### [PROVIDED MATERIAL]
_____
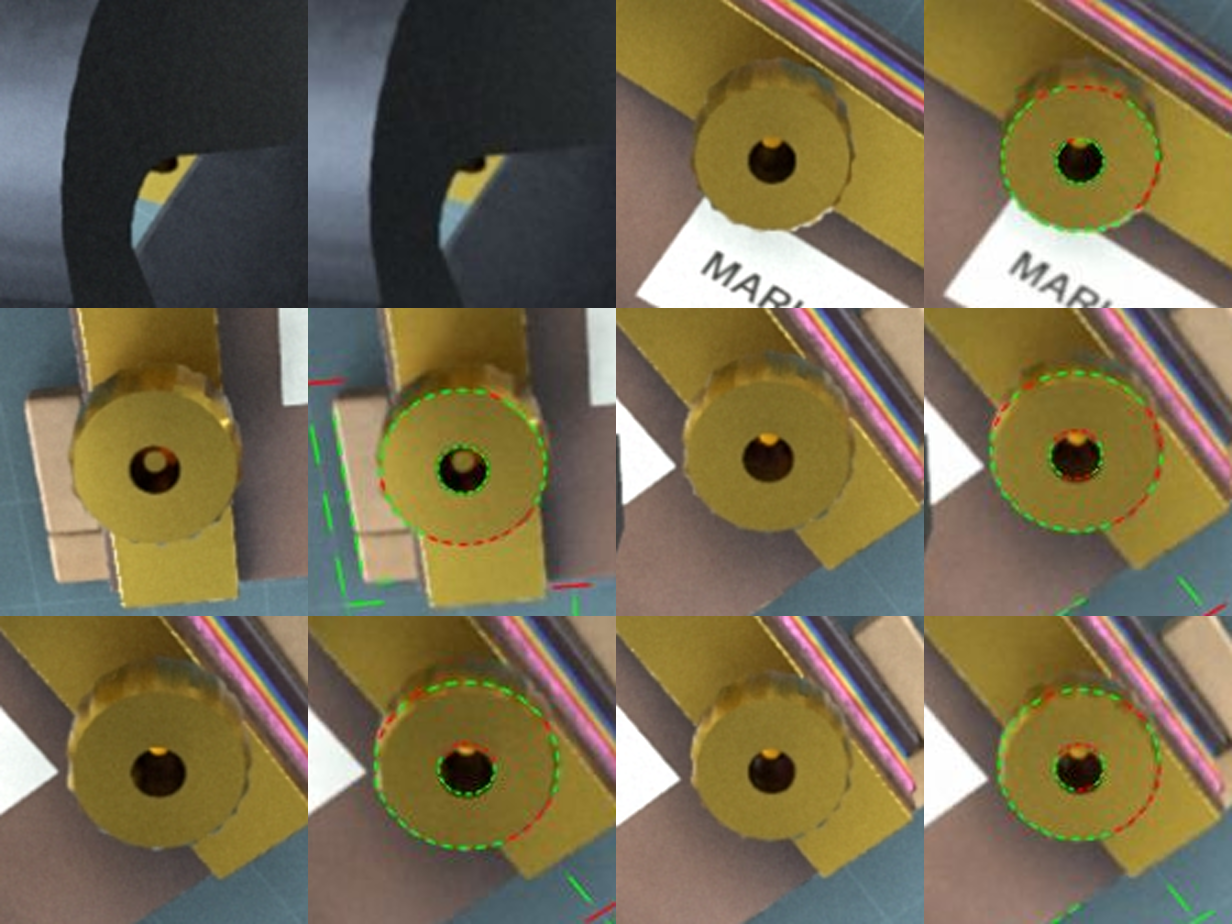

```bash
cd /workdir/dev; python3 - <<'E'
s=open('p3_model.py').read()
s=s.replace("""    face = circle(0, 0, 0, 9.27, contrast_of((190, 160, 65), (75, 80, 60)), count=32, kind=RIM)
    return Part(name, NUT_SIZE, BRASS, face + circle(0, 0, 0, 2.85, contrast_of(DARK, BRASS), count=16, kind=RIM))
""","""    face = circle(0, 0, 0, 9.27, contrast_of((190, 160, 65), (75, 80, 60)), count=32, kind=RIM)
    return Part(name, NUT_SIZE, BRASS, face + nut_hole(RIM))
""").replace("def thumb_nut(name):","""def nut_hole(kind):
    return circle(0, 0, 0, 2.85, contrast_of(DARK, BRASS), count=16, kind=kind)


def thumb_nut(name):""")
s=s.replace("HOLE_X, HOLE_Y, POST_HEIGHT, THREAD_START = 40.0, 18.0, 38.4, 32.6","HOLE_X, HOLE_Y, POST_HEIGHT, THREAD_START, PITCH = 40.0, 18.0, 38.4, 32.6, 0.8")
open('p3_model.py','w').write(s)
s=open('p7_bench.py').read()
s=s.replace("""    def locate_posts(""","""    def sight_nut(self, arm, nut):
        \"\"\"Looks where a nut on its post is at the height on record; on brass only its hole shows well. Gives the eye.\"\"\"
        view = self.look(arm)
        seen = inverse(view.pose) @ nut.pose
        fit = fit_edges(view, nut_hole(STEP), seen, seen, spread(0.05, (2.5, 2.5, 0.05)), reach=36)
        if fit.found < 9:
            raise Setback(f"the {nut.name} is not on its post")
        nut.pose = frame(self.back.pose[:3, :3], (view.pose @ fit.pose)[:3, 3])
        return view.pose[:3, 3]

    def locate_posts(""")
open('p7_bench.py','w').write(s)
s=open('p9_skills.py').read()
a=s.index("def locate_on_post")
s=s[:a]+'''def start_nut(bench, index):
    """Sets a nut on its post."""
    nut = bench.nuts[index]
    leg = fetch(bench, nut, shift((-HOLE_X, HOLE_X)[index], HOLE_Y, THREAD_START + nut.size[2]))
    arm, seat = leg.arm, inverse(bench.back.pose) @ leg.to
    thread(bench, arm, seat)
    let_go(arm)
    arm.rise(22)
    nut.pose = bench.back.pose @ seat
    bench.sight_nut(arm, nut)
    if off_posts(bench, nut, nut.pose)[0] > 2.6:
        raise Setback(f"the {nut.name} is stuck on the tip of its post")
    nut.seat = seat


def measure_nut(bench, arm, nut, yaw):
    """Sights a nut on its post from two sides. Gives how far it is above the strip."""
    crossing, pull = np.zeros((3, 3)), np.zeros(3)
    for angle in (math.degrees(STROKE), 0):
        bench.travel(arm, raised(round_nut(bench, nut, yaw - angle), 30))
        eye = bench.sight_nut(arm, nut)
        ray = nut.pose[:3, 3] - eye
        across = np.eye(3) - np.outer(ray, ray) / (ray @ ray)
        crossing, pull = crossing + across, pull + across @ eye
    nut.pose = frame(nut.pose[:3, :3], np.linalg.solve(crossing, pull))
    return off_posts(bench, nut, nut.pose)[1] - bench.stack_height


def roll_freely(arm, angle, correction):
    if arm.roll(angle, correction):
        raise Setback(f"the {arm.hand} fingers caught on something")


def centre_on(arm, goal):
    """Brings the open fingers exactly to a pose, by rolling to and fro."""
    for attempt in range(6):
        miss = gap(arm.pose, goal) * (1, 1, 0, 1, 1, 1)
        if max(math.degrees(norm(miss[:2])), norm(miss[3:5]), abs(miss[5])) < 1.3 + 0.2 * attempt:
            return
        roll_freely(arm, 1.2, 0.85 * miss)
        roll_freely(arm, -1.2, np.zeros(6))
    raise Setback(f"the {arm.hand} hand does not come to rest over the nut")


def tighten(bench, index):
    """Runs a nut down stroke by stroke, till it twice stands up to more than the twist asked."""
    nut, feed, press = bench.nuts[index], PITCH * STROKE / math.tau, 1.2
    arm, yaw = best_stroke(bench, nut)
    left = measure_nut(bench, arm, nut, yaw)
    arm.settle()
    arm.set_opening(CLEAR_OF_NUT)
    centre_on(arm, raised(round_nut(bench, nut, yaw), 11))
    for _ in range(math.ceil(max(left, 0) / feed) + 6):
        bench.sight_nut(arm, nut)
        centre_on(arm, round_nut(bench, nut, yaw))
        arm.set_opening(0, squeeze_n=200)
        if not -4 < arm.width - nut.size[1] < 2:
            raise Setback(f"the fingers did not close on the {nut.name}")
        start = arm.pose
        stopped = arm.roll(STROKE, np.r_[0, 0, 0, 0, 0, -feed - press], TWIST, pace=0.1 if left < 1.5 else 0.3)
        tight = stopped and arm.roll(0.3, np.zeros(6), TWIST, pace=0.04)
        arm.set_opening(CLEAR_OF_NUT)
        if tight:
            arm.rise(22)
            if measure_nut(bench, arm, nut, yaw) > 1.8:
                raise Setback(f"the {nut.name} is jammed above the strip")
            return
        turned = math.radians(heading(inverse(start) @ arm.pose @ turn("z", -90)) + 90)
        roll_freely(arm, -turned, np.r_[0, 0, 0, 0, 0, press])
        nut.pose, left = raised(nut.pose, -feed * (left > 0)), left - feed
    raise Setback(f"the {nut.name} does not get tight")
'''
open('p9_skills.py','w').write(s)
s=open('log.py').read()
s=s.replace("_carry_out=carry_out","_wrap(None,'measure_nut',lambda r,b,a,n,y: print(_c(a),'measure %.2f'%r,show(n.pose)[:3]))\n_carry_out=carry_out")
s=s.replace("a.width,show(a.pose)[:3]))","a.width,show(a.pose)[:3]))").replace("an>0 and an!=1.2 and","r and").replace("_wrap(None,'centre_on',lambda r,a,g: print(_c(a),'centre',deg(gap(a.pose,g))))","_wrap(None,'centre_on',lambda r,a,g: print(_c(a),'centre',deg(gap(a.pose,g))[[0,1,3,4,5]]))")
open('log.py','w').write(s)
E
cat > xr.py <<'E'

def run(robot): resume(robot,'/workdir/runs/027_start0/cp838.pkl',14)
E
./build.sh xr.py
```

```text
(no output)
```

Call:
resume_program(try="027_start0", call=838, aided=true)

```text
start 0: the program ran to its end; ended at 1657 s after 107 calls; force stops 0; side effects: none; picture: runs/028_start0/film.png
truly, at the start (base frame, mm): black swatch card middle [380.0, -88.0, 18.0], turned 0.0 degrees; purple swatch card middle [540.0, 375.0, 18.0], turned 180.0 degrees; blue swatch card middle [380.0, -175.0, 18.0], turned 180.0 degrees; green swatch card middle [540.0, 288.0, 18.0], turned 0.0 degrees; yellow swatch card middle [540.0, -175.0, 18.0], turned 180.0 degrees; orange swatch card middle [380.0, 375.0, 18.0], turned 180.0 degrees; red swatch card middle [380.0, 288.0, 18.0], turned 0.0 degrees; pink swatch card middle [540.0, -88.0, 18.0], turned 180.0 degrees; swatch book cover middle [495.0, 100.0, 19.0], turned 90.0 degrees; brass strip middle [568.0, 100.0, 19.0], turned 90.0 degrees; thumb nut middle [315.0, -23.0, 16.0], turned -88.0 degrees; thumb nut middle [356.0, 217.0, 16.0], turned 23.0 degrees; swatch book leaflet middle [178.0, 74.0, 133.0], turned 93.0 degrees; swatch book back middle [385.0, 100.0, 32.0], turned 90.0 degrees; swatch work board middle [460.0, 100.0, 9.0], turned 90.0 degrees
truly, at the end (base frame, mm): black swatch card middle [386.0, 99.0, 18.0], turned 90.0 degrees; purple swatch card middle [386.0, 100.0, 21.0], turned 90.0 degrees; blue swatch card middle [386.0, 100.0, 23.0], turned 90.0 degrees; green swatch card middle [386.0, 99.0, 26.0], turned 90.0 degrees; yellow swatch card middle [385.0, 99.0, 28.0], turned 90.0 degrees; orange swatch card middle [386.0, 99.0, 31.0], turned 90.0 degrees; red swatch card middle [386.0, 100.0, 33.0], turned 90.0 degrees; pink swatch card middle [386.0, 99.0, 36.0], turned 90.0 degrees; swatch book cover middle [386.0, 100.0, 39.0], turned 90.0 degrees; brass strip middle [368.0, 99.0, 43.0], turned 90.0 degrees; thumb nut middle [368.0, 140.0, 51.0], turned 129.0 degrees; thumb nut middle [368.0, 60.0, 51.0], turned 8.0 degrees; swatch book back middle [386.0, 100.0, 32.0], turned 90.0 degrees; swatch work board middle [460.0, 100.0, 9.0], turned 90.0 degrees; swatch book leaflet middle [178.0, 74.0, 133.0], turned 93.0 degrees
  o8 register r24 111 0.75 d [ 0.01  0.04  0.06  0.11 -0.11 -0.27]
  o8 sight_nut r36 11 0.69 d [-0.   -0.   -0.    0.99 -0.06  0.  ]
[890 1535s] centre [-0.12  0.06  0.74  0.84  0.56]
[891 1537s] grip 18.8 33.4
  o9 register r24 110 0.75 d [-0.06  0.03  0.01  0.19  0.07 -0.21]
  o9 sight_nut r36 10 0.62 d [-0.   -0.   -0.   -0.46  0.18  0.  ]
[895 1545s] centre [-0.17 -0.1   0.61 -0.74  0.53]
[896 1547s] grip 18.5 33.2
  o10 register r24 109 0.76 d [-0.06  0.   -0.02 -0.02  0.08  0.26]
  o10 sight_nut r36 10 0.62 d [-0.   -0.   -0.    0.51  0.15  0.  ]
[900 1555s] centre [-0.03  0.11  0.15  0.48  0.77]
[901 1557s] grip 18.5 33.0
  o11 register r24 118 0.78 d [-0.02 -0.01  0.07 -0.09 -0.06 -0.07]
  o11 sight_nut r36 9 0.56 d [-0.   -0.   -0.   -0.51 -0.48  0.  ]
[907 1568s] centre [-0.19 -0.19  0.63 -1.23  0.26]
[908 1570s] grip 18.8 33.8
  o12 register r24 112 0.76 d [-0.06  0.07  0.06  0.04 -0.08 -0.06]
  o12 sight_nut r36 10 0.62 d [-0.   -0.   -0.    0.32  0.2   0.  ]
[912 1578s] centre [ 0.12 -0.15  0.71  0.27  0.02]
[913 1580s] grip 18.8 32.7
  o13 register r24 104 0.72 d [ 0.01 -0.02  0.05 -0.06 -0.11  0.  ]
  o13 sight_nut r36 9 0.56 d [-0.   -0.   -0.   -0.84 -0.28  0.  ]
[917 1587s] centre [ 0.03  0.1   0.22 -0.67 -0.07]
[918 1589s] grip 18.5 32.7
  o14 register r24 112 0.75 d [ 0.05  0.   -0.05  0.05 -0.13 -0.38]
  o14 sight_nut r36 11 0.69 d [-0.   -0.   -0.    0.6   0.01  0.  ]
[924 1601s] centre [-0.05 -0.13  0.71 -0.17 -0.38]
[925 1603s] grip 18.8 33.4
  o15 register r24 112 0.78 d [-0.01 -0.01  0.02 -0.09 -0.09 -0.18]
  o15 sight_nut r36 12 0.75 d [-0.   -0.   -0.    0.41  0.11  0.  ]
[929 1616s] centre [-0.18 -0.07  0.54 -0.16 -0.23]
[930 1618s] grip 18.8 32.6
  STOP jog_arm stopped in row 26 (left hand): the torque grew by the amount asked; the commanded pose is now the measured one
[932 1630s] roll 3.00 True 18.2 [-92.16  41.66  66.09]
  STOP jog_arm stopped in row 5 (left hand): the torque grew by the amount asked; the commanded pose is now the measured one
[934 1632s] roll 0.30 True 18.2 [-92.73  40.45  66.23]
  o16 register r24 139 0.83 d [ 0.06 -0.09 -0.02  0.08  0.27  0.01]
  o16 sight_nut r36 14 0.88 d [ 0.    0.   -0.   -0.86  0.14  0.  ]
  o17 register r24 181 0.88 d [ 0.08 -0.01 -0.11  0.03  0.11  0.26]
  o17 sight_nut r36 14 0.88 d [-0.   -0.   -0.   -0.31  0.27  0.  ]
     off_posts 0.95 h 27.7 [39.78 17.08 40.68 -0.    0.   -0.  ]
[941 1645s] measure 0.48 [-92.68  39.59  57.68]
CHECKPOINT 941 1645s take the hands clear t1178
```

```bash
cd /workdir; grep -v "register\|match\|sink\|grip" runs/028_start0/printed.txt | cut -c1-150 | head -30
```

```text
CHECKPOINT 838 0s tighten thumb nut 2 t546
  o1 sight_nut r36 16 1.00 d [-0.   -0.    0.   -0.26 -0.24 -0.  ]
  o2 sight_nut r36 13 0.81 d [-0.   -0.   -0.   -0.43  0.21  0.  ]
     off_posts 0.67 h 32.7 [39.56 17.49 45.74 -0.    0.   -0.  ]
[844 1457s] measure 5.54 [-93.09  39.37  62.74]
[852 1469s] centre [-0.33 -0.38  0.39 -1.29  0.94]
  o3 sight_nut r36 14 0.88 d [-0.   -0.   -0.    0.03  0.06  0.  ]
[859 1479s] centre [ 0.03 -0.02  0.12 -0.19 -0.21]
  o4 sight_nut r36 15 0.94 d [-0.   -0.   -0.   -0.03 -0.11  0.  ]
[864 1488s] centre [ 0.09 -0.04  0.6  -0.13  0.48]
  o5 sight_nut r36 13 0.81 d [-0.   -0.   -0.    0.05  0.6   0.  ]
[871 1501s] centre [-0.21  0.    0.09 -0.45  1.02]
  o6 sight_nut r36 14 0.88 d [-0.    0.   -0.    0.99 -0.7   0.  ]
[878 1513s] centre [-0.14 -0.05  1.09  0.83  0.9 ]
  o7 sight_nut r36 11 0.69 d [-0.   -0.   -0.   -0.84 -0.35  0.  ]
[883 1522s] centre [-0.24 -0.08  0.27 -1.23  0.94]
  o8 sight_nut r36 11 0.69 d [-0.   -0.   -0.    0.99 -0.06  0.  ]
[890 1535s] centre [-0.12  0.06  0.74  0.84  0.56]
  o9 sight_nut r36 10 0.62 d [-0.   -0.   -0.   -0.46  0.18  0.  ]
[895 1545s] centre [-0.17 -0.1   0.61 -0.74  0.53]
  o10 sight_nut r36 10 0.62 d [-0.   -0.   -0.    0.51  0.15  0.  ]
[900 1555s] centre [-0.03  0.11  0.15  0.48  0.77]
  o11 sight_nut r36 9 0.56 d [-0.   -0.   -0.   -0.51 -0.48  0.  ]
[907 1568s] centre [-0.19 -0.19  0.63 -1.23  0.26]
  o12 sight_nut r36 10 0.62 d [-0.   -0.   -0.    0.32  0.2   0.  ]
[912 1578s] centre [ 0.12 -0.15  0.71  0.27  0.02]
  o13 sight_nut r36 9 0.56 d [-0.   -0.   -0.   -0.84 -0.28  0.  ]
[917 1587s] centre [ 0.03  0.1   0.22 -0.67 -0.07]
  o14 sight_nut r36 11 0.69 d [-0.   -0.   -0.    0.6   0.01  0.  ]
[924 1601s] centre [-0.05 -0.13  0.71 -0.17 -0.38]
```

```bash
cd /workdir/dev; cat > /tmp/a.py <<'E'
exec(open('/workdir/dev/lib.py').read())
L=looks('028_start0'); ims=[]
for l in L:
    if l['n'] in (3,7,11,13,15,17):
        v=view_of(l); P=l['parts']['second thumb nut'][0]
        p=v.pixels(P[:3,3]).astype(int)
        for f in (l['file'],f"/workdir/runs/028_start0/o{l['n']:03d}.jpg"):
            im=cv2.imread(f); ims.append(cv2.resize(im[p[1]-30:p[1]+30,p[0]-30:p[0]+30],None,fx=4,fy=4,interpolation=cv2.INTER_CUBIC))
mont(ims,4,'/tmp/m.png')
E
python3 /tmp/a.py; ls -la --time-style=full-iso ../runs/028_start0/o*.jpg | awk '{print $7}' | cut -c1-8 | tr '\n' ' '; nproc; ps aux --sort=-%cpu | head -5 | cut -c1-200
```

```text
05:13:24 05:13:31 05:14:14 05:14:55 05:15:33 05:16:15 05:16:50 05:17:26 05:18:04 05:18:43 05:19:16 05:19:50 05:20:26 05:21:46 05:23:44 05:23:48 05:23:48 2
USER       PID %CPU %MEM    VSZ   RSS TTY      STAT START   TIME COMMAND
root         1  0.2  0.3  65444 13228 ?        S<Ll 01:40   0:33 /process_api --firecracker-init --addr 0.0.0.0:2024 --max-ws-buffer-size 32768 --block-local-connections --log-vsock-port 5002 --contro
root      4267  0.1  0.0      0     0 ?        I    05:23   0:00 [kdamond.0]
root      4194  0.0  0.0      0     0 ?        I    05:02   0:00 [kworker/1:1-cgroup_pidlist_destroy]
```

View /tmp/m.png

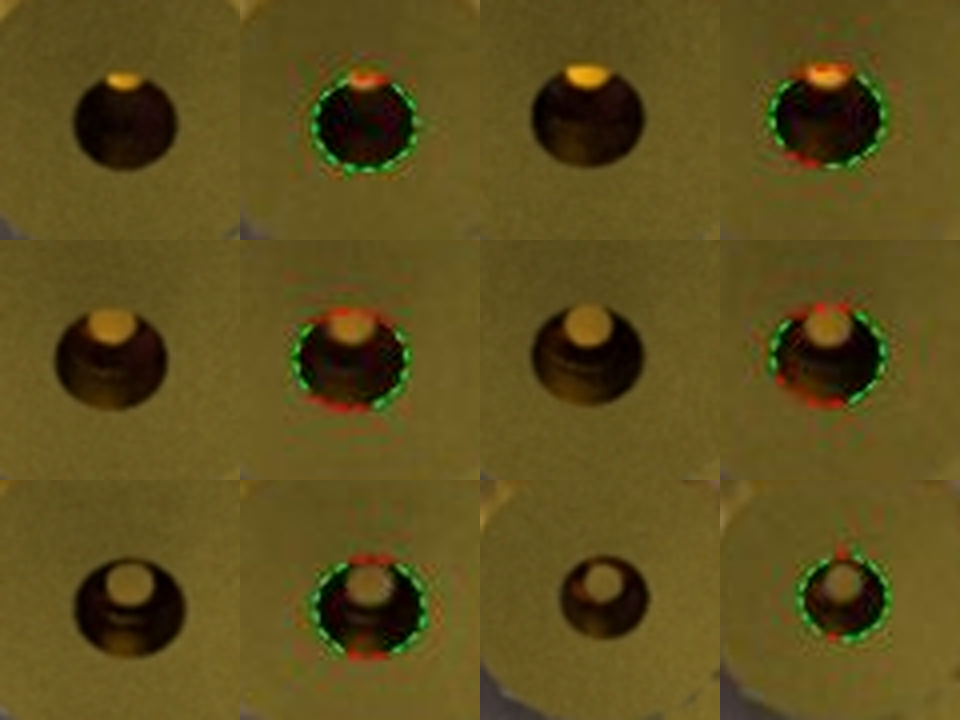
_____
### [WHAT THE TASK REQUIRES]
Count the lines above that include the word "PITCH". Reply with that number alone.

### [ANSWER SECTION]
2